After opening up the meeting with the regular exercises, the commission conducted a number of executive sessions before hearing from the county’s health insurance broker, Don Doherty about health plans for the county employees for 2026.
2026 Benefits Discussion
Commissioner Mika Milburn read aloud portions of an email from a Bourbon County citizen saying that the commission missed an opportunity to make changes in the county’s health care plan that would cause county employees to become more responsible consumers of their health care. The email cited as an example the idea of a high-deductible Health Savings Account plan. The writer also mentioned that the taxpayers bear the burden of paying the high cost of county employee health care.

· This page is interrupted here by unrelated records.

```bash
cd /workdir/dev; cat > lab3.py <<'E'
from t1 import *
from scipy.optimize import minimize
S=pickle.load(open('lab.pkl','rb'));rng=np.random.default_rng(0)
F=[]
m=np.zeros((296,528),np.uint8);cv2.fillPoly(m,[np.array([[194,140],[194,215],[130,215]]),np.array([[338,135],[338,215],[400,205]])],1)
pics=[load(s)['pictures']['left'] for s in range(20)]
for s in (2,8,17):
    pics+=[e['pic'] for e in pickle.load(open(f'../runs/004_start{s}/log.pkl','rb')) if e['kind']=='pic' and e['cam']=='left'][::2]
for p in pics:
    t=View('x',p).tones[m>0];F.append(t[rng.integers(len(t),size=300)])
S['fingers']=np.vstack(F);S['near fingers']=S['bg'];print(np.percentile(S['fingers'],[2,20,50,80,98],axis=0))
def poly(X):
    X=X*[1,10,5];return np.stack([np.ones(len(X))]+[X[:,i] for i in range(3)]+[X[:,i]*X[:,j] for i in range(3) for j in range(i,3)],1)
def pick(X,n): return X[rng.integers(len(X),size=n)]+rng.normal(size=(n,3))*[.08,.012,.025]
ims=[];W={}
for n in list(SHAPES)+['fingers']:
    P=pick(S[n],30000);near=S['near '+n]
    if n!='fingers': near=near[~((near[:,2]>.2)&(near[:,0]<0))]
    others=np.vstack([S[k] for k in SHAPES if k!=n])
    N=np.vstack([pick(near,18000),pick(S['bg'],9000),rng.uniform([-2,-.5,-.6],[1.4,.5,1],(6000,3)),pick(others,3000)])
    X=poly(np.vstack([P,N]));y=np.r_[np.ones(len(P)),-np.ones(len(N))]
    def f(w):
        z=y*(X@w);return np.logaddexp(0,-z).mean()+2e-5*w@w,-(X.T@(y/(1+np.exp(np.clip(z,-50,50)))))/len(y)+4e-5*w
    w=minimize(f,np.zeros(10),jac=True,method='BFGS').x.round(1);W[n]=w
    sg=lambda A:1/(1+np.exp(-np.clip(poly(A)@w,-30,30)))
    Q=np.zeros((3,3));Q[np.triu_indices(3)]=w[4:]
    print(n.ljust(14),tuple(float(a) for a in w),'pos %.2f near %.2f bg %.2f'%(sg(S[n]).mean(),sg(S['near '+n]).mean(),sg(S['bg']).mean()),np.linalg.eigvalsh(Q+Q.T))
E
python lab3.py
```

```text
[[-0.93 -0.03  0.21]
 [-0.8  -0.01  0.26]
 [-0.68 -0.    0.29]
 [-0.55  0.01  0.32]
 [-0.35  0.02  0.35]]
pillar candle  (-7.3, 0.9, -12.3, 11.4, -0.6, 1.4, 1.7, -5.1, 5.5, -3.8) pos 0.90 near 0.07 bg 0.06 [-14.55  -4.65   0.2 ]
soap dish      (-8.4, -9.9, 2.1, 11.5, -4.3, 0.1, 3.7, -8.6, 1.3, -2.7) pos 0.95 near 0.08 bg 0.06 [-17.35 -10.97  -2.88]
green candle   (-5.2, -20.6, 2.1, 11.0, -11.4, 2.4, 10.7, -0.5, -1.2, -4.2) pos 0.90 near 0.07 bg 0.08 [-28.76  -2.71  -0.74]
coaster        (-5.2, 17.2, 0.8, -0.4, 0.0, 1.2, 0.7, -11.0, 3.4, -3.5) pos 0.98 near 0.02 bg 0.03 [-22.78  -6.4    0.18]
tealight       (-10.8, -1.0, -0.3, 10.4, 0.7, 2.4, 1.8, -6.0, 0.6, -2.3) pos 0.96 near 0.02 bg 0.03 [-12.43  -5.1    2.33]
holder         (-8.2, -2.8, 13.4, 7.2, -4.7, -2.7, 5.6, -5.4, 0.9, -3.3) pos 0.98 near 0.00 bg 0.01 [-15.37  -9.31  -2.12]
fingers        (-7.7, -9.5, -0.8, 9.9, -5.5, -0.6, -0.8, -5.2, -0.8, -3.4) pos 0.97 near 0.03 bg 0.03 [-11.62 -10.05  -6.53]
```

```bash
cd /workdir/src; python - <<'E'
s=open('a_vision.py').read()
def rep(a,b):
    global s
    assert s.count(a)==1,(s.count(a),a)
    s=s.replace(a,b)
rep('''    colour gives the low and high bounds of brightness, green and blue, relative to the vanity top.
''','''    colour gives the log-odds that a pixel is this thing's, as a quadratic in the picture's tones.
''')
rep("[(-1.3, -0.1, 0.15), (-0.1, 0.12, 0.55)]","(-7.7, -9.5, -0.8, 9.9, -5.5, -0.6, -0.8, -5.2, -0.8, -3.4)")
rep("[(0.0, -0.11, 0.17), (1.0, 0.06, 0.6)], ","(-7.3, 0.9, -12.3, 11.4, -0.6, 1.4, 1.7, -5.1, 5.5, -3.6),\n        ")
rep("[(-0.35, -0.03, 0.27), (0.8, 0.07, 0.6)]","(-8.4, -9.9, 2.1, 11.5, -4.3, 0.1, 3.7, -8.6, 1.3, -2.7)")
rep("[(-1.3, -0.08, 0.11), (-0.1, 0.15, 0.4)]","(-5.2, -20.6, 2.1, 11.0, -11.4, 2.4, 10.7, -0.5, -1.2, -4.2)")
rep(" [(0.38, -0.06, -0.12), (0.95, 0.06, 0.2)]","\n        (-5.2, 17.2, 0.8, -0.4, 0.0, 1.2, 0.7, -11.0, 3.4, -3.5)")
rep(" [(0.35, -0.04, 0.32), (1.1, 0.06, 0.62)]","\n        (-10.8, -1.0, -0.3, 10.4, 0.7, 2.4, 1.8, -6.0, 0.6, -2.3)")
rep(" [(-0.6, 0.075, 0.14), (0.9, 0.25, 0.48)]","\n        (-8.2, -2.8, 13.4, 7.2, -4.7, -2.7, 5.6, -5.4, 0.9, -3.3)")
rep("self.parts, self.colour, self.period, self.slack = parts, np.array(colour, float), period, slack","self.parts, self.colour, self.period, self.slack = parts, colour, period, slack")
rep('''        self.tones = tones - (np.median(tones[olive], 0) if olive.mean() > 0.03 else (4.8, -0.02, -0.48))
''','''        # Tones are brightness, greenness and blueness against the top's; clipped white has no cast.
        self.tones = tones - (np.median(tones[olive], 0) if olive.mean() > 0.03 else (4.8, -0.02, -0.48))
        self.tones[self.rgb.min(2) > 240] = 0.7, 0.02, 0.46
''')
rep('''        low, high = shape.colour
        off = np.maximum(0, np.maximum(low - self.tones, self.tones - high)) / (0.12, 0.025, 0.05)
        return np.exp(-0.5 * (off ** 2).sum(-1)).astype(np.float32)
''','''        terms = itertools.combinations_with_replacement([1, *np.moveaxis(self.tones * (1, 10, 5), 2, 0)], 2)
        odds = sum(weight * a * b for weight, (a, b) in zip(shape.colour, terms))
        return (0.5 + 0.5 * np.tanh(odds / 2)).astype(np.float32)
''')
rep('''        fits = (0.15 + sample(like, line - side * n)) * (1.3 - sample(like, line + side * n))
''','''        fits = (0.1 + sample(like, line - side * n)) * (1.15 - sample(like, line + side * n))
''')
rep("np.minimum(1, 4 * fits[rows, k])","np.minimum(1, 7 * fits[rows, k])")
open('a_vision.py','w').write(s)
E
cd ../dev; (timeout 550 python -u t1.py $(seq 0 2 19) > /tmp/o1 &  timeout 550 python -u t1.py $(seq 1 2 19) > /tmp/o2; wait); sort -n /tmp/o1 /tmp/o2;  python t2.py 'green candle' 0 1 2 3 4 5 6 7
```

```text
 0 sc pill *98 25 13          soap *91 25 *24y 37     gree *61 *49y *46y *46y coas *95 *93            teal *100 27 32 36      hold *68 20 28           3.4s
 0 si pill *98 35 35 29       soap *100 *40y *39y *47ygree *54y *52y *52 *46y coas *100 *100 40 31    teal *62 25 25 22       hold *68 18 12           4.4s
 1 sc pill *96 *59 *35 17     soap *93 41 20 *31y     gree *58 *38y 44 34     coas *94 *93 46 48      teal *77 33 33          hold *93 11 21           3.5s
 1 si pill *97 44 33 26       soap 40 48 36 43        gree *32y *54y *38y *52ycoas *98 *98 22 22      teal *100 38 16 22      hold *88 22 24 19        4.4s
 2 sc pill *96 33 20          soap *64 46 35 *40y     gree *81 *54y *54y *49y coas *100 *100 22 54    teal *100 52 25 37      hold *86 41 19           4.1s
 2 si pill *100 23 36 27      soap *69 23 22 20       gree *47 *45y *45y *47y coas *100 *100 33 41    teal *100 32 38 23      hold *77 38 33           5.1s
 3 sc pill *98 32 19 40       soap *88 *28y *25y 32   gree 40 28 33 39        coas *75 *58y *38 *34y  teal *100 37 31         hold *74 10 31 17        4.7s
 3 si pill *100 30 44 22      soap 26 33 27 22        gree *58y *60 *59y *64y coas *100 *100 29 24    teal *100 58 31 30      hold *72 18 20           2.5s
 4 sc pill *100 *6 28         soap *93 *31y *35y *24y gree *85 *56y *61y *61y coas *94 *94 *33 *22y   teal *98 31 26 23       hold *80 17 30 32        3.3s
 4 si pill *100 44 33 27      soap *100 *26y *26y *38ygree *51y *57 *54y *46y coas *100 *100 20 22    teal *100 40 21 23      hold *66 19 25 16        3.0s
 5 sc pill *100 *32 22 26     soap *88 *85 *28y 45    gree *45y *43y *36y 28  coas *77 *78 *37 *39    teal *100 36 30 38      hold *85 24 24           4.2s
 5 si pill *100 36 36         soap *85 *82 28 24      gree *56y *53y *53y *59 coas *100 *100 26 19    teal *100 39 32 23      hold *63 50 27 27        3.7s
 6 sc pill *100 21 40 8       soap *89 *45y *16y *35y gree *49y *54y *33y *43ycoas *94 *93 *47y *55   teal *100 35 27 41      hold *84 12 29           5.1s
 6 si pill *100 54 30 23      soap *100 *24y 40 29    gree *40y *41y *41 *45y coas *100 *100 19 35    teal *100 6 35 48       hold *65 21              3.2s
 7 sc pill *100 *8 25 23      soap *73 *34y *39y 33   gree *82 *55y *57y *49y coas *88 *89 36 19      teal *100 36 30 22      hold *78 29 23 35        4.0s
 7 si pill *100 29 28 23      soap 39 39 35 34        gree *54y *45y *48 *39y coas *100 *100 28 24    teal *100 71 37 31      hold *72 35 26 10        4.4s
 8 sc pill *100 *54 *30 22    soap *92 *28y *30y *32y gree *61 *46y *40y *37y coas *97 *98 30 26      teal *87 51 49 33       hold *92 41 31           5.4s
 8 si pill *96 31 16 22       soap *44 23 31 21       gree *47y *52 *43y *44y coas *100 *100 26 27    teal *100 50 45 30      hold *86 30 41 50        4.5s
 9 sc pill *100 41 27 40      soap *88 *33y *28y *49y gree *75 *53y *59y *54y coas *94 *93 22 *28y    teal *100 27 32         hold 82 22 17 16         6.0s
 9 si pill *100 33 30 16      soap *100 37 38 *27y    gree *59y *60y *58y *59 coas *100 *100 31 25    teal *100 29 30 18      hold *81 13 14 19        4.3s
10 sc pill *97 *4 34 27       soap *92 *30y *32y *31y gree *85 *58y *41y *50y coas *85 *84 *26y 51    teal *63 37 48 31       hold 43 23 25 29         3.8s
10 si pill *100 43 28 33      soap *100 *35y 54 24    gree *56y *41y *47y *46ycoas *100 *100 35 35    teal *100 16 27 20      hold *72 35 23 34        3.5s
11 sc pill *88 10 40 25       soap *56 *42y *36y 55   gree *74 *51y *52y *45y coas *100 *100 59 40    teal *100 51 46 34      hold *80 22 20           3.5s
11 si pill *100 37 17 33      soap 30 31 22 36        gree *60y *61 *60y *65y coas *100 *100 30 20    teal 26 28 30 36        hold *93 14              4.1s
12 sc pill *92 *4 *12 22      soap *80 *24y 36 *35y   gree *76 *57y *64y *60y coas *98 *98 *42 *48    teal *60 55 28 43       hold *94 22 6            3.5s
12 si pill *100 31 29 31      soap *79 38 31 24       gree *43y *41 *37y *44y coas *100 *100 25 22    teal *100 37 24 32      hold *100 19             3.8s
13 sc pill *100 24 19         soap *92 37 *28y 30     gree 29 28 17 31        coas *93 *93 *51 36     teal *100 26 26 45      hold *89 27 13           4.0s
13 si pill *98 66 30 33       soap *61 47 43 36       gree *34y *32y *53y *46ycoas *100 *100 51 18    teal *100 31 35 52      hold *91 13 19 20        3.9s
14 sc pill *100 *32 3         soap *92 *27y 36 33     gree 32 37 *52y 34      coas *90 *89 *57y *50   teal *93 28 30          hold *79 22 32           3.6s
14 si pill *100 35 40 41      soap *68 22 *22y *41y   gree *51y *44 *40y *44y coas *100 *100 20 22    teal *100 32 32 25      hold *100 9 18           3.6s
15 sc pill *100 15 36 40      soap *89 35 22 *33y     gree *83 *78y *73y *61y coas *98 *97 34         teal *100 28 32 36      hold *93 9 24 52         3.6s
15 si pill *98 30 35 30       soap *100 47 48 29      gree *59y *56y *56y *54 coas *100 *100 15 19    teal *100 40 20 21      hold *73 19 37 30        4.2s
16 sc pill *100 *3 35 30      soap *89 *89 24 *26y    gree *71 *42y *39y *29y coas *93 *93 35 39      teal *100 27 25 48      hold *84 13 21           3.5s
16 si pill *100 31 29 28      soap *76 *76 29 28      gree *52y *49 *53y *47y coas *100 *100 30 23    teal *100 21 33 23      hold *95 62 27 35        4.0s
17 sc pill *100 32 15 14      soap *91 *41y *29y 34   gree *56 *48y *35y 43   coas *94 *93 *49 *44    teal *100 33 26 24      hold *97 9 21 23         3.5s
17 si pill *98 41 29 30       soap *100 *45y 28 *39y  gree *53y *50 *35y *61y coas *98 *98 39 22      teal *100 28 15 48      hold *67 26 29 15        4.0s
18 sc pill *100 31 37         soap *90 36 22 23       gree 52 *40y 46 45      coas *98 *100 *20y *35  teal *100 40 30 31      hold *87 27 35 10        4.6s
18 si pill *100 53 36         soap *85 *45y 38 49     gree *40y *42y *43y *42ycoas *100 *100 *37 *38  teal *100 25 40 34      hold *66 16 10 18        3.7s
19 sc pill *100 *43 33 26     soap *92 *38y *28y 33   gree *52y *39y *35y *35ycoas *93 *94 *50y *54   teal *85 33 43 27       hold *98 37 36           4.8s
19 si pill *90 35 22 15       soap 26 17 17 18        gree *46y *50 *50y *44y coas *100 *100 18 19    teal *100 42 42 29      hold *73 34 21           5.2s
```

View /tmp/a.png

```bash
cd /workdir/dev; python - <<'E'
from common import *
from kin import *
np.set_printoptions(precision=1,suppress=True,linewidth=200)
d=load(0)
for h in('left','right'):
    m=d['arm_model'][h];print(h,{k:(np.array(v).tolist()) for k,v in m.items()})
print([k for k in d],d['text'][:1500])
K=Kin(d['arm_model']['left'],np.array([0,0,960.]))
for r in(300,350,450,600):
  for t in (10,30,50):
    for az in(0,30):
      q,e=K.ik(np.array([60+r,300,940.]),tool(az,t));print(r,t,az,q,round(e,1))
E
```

Milburn said she received other messages along the same lines and that she had voter’s remorse after last week’s vote. She moved to rescind that last vote and have another vote after the discussion with Don Doherty.
Commissioner Samuel Tran seconded it, with the caveat of having an open discussion in the meeting. He said that he, too, had second thoughts after last week’s vote and received emails and phone calls about it afterwards.
“I think we may have missed the boat on that, but I hope we didn’t,” he said. He expressed concern about messing up people and the county as a whole.
The motion to rescind carried with Commissioner David Beerbower opposing.
Doherty presented to the commission regarding the county’s health plan as the county’s insurance broker. He pointed out how hard it is to choose a plan.
He mentioned focusing on helping the employees first. He also said that offering the employees a choice of four different plans allows them to choose what works in their world.
Doherty talked about the prevalence of HSAs in other businesses in the region, mentioning how those who participate get to keep their money and are incentivized to make good health decisions.
He said that 12 percent of the county’s employees made 98% of the claims. Of those remaining, 73% had less than a $1,000 claim, giving them money left-over to put towards their retirement, if they had an HSA option.
Regarding family plans, he mentioned that the plan they voted for last week would only work if the number of employees wanting family coverage doesn’t change. A few changes could blow the budget.
He distributed a document of hypothetical plans that the county could adopt.
Beerbower asked about HSAs. Doherty mentioned that it takes some getting used to for the employees, but they can become very popular because of all the tax advantages.
Tanner O’Dell spoke re. the vote the commission made last week. He was speaking on behalf of “most of the public works employees.” Several of the employees are concerned about losing their longevity pay. He called the commissioners’ failure to account for the 17% increase in insurance costs when making the 2026 budget a mistake, which results in a benefit cut for public works employees. His own example results in a 10% reduction in what he will be able to bring home each month.
He asked the commissioners to answer separately the question of what the employees have done wrong to deserve this pay cut.
Tran expressed concern that the commission take the time to digest the new information from the insurance broker before making a decision.
Beerbower said that the information hasn’t really changed and is concerned with the close of the open enrollment window placing a burden on the county’s employees.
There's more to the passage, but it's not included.